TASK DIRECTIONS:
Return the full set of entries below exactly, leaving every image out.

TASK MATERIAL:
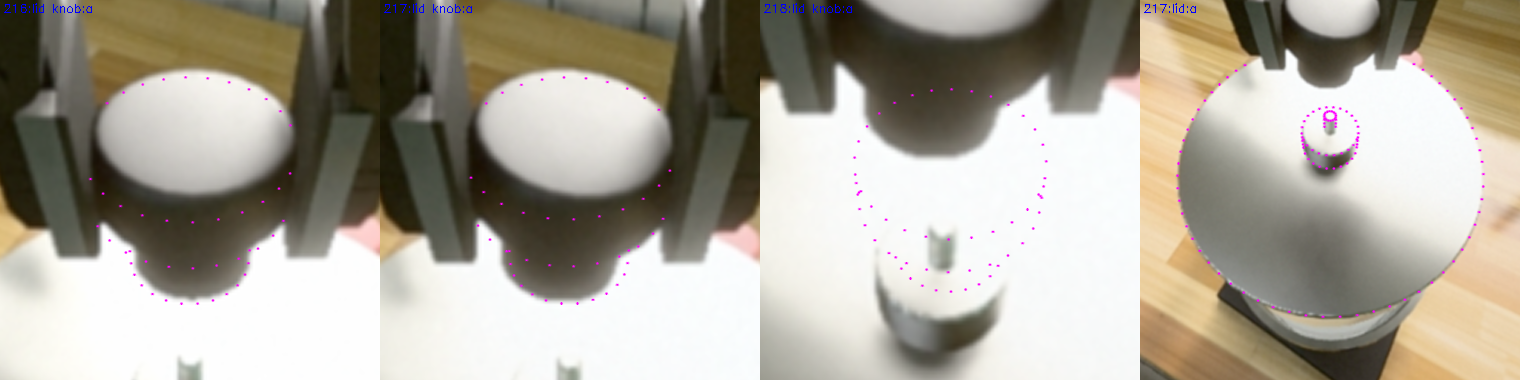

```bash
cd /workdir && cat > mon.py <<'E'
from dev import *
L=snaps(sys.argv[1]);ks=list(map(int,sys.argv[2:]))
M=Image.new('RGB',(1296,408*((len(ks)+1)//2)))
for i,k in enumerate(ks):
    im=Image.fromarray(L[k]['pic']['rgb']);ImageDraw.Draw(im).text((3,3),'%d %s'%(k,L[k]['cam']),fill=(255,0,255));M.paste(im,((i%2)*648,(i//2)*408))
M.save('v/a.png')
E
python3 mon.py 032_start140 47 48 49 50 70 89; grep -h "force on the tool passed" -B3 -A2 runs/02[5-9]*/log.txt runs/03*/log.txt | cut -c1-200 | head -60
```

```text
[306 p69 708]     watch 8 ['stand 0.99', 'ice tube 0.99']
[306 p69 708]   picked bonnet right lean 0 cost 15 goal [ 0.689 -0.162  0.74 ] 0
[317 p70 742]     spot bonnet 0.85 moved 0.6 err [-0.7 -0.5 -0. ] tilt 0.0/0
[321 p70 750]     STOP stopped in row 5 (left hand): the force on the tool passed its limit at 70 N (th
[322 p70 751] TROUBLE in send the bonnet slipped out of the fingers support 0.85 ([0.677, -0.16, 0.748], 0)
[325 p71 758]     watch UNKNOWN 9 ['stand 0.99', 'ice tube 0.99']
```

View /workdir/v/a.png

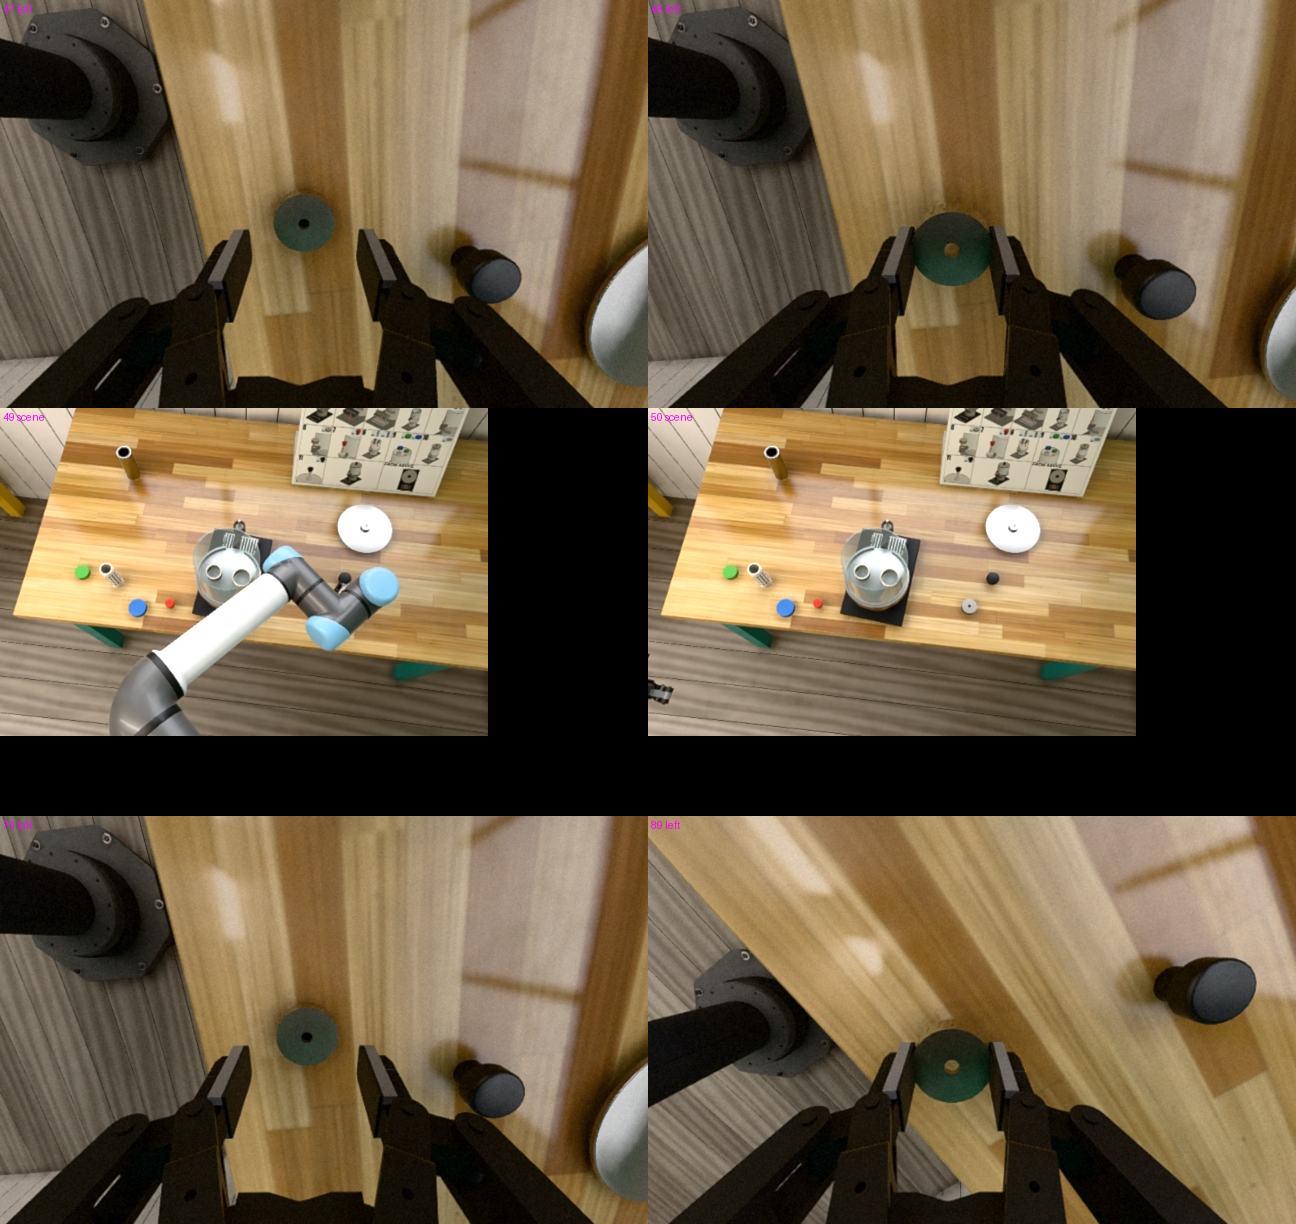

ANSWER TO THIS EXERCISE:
```bash
cd /workdir && cat > mon.py <<'E'
from dev import *
L=snaps(sys.argv[1]);ks=list(map(int,sys.argv[2:]))
M=Image.new('RGB',(1296,408*((len(ks)+1)//2)))
for i,k in enumerate(ks):
    im=Image.fromarray(L[k]['pic']['rgb']);ImageDraw.Draw(im).text((3,3),'%d %s'%(k,L[k]['cam']),fill=(255,0,255));M.paste(im,((i%2)*648,(i//2)*408))
M.save('v/a.png')
E
python3 mon.py 032_start140 47 48 49 50 70 89; grep -h "force on the tool passed" -B3 -A2 runs/02[5-9]*/log.txt runs/03*/log.txt | cut -c1-200 | head -60
```

```text
[306 p69 708]     watch 8 ['stand 0.99', 'ice tube 0.99']
[306 p69 708]   picked bonnet right lean 0 cost 15 goal [ 0.689 -0.162  0.74 ] 0
[317 p70 742]     spot bonnet 0.85 moved 0.6 err [-0.7 -0.5 -0. ] tilt 0.0/0
[321 p70 750]     STOP stopped in row 5 (left hand): the force on the tool passed its limit at 70 N (th
[322 p70 751] TROUBLE in send the bonnet slipped out of the fingers support 0.85 ([0.677, -0.16, 0.748], 0)
[325 p71 758]     watch UNKNOWN 9 ['stand 0.99', 'ice tube 0.99']
```

View /workdir/v/a.png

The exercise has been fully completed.